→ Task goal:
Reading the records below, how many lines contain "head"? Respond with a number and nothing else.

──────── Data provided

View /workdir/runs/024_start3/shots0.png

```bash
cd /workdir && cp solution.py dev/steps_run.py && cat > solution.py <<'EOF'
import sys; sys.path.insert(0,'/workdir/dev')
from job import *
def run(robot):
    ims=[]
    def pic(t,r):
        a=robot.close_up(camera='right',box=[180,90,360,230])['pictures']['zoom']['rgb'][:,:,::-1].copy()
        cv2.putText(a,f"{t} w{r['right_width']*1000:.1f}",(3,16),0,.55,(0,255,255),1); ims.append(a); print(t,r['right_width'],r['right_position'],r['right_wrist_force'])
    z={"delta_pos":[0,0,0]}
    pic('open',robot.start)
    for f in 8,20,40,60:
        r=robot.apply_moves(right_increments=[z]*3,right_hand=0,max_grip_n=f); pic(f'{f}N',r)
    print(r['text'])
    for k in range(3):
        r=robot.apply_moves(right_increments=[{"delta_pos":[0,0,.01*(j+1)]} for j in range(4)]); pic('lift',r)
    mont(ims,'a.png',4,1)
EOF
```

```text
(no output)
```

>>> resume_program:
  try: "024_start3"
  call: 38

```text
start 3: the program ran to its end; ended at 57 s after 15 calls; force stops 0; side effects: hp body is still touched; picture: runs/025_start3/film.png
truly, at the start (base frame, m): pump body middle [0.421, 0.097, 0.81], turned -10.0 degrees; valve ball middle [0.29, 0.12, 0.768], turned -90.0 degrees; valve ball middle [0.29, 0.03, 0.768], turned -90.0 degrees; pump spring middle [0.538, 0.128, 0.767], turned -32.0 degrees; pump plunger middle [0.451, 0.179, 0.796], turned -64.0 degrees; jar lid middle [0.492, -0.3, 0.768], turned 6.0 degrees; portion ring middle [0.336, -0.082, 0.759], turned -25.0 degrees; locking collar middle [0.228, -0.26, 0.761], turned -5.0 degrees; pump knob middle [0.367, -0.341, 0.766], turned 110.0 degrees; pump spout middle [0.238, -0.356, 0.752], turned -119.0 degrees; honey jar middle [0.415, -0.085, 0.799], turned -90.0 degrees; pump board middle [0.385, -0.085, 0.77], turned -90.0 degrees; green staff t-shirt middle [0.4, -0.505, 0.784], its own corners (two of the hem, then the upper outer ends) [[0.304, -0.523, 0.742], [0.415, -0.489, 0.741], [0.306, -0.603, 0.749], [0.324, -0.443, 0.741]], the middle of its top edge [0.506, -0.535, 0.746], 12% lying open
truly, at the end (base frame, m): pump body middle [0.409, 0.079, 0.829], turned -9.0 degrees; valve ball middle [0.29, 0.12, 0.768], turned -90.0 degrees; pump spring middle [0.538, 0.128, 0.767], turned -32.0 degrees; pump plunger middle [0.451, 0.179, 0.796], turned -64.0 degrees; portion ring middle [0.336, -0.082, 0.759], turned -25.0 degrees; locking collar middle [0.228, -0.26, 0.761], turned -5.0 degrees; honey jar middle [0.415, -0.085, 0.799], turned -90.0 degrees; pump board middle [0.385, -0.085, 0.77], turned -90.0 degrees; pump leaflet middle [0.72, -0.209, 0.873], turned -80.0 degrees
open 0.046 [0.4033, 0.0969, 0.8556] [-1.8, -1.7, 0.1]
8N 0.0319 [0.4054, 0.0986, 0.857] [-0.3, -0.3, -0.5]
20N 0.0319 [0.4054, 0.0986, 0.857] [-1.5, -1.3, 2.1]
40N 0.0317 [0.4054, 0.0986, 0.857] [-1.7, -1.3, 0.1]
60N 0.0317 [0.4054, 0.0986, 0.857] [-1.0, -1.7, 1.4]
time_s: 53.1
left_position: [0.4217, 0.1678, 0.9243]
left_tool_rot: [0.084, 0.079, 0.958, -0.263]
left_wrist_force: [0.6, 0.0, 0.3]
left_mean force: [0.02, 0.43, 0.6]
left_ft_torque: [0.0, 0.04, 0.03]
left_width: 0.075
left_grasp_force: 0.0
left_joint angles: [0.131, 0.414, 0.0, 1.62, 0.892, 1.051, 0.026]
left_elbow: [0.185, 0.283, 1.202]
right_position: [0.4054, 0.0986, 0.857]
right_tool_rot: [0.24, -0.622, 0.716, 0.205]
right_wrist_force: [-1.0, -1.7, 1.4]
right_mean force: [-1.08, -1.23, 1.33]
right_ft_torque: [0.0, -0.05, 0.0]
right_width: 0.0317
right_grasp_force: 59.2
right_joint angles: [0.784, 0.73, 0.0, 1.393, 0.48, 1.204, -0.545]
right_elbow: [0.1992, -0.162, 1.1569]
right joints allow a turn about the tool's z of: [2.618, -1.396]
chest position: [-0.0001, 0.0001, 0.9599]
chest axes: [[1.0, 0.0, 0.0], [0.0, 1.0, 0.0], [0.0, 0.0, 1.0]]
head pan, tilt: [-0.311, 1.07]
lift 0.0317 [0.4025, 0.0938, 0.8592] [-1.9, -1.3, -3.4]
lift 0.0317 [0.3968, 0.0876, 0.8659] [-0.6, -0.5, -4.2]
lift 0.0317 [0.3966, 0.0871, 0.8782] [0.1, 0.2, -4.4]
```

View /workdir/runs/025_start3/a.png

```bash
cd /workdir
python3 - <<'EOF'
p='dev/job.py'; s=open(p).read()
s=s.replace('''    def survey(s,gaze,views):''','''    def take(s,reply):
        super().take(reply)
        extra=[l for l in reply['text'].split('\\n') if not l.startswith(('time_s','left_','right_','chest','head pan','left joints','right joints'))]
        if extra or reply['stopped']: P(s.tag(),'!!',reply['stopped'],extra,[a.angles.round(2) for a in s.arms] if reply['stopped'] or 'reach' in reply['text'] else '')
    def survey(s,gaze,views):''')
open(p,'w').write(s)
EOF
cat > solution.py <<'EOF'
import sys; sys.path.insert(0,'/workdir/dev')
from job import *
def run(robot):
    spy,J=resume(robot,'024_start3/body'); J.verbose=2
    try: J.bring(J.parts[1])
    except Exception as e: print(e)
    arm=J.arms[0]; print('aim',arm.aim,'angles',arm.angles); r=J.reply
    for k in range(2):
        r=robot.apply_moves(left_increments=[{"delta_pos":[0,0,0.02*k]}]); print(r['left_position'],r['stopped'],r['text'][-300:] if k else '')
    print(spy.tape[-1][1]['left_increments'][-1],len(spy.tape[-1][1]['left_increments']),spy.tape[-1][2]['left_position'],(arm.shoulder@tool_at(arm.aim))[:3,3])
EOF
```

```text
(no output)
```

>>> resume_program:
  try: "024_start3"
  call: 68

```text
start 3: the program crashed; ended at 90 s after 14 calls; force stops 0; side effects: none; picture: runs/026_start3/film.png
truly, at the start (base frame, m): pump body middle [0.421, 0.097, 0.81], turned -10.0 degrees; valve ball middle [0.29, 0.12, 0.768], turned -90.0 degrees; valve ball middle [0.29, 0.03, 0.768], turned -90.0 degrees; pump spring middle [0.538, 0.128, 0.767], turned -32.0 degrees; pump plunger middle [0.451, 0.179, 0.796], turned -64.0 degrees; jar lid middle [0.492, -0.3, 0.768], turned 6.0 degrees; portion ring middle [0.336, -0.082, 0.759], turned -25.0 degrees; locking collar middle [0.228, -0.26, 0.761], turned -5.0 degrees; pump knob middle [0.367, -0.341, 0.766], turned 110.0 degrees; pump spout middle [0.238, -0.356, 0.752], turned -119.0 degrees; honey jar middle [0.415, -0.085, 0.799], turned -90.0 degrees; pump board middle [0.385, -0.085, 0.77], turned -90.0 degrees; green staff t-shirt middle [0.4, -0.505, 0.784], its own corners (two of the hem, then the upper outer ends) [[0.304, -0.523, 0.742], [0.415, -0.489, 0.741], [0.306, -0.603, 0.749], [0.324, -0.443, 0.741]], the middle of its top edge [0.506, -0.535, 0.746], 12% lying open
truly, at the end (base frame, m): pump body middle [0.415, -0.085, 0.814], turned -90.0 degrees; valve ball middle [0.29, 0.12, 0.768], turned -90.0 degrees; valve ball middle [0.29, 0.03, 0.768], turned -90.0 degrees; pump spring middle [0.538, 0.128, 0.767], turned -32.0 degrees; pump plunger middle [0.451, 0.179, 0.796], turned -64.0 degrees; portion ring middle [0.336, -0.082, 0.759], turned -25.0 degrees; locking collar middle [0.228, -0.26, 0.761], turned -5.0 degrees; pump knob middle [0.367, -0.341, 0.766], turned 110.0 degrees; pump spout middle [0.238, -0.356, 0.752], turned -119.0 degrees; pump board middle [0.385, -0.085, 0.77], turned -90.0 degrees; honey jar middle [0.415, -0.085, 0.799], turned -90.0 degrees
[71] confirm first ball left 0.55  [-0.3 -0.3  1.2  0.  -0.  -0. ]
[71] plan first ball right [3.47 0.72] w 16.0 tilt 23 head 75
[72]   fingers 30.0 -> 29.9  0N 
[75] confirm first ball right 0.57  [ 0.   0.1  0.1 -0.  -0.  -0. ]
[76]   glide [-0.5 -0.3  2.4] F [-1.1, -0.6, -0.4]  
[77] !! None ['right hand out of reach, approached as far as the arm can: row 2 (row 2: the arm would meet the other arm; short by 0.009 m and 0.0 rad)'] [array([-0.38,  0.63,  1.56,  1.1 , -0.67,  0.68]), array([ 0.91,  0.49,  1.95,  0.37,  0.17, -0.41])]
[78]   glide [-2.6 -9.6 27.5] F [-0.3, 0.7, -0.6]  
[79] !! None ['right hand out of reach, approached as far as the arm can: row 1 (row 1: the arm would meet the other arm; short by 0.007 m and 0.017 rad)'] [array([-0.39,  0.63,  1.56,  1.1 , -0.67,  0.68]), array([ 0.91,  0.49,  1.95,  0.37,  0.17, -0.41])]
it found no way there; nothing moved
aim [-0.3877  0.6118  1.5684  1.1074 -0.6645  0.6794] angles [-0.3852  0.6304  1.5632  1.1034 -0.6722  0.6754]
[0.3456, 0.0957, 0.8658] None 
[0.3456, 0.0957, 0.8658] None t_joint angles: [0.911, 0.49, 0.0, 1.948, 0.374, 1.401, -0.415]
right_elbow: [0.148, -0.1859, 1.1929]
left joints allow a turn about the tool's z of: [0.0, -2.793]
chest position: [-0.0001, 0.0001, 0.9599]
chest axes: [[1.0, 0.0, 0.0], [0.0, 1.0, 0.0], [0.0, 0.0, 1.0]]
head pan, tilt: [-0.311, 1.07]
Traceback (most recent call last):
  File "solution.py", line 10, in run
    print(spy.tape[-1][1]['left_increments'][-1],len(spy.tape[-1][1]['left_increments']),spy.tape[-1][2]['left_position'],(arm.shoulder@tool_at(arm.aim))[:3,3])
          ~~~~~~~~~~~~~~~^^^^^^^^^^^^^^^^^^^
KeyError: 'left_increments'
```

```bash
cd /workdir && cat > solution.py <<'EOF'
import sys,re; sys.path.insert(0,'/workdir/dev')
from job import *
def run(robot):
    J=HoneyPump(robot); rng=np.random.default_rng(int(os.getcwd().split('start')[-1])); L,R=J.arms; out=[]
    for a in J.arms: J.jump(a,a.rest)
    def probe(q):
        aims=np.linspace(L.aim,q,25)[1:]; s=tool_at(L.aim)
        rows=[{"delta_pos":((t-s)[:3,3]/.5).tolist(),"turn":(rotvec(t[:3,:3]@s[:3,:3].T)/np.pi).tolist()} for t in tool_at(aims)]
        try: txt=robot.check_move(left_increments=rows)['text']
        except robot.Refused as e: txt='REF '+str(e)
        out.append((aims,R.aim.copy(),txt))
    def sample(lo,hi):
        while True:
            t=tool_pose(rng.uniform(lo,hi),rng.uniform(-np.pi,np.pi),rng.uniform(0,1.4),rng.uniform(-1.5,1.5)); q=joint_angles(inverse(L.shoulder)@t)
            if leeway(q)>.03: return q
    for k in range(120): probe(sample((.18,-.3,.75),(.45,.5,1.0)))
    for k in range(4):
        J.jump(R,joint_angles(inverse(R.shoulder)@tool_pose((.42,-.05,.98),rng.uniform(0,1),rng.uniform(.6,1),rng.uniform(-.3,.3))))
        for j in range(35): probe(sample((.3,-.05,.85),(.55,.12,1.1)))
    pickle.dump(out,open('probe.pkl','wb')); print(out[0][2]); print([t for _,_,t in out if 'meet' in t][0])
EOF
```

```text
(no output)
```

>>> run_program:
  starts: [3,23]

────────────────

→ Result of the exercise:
4